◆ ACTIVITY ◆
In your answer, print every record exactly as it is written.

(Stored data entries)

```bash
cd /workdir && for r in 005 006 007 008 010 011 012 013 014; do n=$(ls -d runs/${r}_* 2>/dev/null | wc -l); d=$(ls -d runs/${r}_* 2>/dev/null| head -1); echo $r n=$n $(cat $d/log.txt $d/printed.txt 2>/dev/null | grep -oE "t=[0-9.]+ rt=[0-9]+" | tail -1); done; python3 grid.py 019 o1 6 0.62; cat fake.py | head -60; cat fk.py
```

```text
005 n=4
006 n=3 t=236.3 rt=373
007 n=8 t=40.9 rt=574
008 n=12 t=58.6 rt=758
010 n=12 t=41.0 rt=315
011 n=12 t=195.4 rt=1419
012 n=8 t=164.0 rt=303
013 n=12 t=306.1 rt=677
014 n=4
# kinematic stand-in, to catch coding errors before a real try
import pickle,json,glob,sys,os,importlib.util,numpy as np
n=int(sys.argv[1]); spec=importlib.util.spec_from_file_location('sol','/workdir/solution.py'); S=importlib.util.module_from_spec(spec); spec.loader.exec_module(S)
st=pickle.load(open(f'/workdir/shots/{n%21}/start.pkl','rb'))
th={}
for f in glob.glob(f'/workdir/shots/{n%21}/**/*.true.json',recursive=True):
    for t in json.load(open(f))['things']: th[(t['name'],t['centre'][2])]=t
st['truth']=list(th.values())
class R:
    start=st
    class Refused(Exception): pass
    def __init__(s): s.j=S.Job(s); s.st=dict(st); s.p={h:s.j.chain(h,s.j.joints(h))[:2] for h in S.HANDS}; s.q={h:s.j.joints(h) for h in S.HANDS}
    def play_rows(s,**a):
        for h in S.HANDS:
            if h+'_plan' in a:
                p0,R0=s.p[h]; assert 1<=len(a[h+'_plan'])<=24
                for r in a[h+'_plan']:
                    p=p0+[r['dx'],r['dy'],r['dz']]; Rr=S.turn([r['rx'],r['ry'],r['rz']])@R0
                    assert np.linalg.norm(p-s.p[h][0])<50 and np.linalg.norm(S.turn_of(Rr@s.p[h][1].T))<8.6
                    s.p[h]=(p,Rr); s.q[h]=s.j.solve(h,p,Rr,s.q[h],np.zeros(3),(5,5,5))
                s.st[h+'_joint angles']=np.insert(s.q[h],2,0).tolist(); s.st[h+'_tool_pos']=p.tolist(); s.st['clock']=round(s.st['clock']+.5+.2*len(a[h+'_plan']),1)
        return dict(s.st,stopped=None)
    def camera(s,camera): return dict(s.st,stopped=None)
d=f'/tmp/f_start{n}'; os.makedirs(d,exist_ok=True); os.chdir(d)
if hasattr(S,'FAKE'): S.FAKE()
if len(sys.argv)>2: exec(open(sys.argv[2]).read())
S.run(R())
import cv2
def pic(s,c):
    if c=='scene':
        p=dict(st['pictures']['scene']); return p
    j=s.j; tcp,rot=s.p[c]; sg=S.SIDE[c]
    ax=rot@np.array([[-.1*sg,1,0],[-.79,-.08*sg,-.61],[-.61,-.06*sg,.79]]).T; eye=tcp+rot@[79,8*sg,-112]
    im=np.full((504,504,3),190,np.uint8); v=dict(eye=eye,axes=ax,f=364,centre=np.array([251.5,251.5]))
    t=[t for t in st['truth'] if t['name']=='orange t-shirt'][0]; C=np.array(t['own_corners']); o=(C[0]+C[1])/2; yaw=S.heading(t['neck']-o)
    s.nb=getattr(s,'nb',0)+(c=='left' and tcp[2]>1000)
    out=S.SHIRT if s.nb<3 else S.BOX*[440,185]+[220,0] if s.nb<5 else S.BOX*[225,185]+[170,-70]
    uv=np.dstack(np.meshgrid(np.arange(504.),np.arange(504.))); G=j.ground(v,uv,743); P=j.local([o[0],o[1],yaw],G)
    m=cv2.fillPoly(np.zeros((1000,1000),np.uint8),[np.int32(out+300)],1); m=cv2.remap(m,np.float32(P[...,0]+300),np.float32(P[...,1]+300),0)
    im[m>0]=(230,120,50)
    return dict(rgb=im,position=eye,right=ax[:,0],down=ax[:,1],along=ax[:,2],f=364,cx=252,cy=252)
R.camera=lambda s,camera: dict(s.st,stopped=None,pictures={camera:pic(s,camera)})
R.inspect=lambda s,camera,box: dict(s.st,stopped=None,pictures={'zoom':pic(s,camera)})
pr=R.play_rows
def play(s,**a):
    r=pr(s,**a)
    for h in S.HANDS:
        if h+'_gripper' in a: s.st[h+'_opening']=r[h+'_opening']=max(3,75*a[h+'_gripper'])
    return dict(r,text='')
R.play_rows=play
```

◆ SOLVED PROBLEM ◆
```bash
cd /workdir && for r in 005 006 007 008 010 011 012 013 014; do n=$(ls -d runs/${r}_* 2>/dev/null | wc -l); d=$(ls -d runs/${r}_* 2>/dev/null| head -1); echo $r n=$n $(cat $d/log.txt $d/printed.txt 2>/dev/null | grep -oE "t=[0-9.]+ rt=[0-9]+" | tail -1); done; python3 grid.py 019 o1 6 0.62; cat fake.py | head -60; cat fk.py
```

```text
005 n=4
006 n=3 t=236.3 rt=373
007 n=8 t=40.9 rt=574
008 n=12 t=58.6 rt=758
010 n=12 t=41.0 rt=315
011 n=12 t=195.4 rt=1419
012 n=8 t=164.0 rt=303
013 n=12 t=306.1 rt=677
014 n=4
# kinematic stand-in, to catch coding errors before a real try
import pickle,json,glob,sys,os,importlib.util,numpy as np
n=int(sys.argv[1]); spec=importlib.util.spec_from_file_location('sol','/workdir/solution.py'); S=importlib.util.module_from_spec(spec); spec.loader.exec_module(S)
st=pickle.load(open(f'/workdir/shots/{n%21}/start.pkl','rb'))
th={}
for f in glob.glob(f'/workdir/shots/{n%21}/**/*.true.json',recursive=True):
    for t in json.load(open(f))['things']: th[(t['name'],t['centre'][2])]=t
st['truth']=list(th.values())
class R:
    start=st
    class Refused(Exception): pass
    def __init__(s): s.j=S.Job(s); s.st=dict(st); s.p={h:s.j.chain(h,s.j.joints(h))[:2] for h in S.HANDS}; s.q={h:s.j.joints(h) for h in S.HANDS}
    def play_rows(s,**a):
        for h in S.HANDS:
            if h+'_plan' in a:
                p0,R0=s.p[h]; assert 1<=len(a[h+'_plan'])<=24
                for r in a[h+'_plan']:
                    p=p0+[r['dx'],r['dy'],r['dz']]; Rr=S.turn([r['rx'],r['ry'],r['rz']])@R0
                    assert np.linalg.norm(p-s.p[h][0])<50 and np.linalg.norm(S.turn_of(Rr@s.p[h][1].T))<8.6
                    s.p[h]=(p,Rr); s.q[h]=s.j.solve(h,p,Rr,s.q[h],np.zeros(3),(5,5,5))
                s.st[h+'_joint angles']=np.insert(s.q[h],2,0).tolist(); s.st[h+'_tool_pos']=p.tolist(); s.st['clock']=round(s.st['clock']+.5+.2*len(a[h+'_plan']),1)
        return dict(s.st,stopped=None)
    def camera(s,camera): return dict(s.st,stopped=None)
d=f'/tmp/f_start{n}'; os.makedirs(d,exist_ok=True); os.chdir(d)
if hasattr(S,'FAKE'): S.FAKE()
if len(sys.argv)>2: exec(open(sys.argv[2]).read())
S.run(R())
import cv2
def pic(s,c):
    if c=='scene':
        p=dict(st['pictures']['scene']); return p
    j=s.j; tcp,rot=s.p[c]; sg=S.SIDE[c]
    ax=rot@np.array([[-.1*sg,1,0],[-.79,-.08*sg,-.61],[-.61,-.06*sg,.79]]).T; eye=tcp+rot@[79,8*sg,-112]
    im=np.full((504,504,3),190,np.uint8); v=dict(eye=eye,axes=ax,f=364,centre=np.array([251.5,251.5]))
    t=[t for t in st['truth'] if t['name']=='orange t-shirt'][0]; C=np.array(t['own_corners']); o=(C[0]+C[1])/2; yaw=S.heading(t['neck']-o)
    s.nb=getattr(s,'nb',0)+(c=='left' and tcp[2]>1000)
    out=S.SHIRT if s.nb<3 else S.BOX*[440,185]+[220,0] if s.nb<5 else S.BOX*[225,185]+[170,-70]
    uv=np.dstack(np.meshgrid(np.arange(504.),np.arange(504.))); G=j.ground(v,uv,743); P=j.local([o[0],o[1],yaw],G)
    m=cv2.fillPoly(np.zeros((1000,1000),np.uint8),[np.int32(out+300)],1); m=cv2.remap(m,np.float32(P[...,0]+300),np.float32(P[...,1]+300),0)
    im[m>0]=(230,120,50)
    return dict(rgb=im,position=eye,right=ax[:,0],down=ax[:,1],along=ax[:,2],f=364,cx=252,cy=252)
R.camera=lambda s,camera: dict(s.st,stopped=None,pictures={camera:pic(s,camera)})
R.inspect=lambda s,camera,box: dict(s.st,stopped=None,pictures={'zoom':pic(s,camera)})
pr=R.play_rows
def play(s,**a):
    r=pr(s,**a)
    for h in S.HANDS:
        if h+'_gripper' in a: s.st[h+'_opening']=r[h+'_opening']=max(3,75*a[h+'_gripper'])
    return dict(r,text='')
R.play_rows=play
```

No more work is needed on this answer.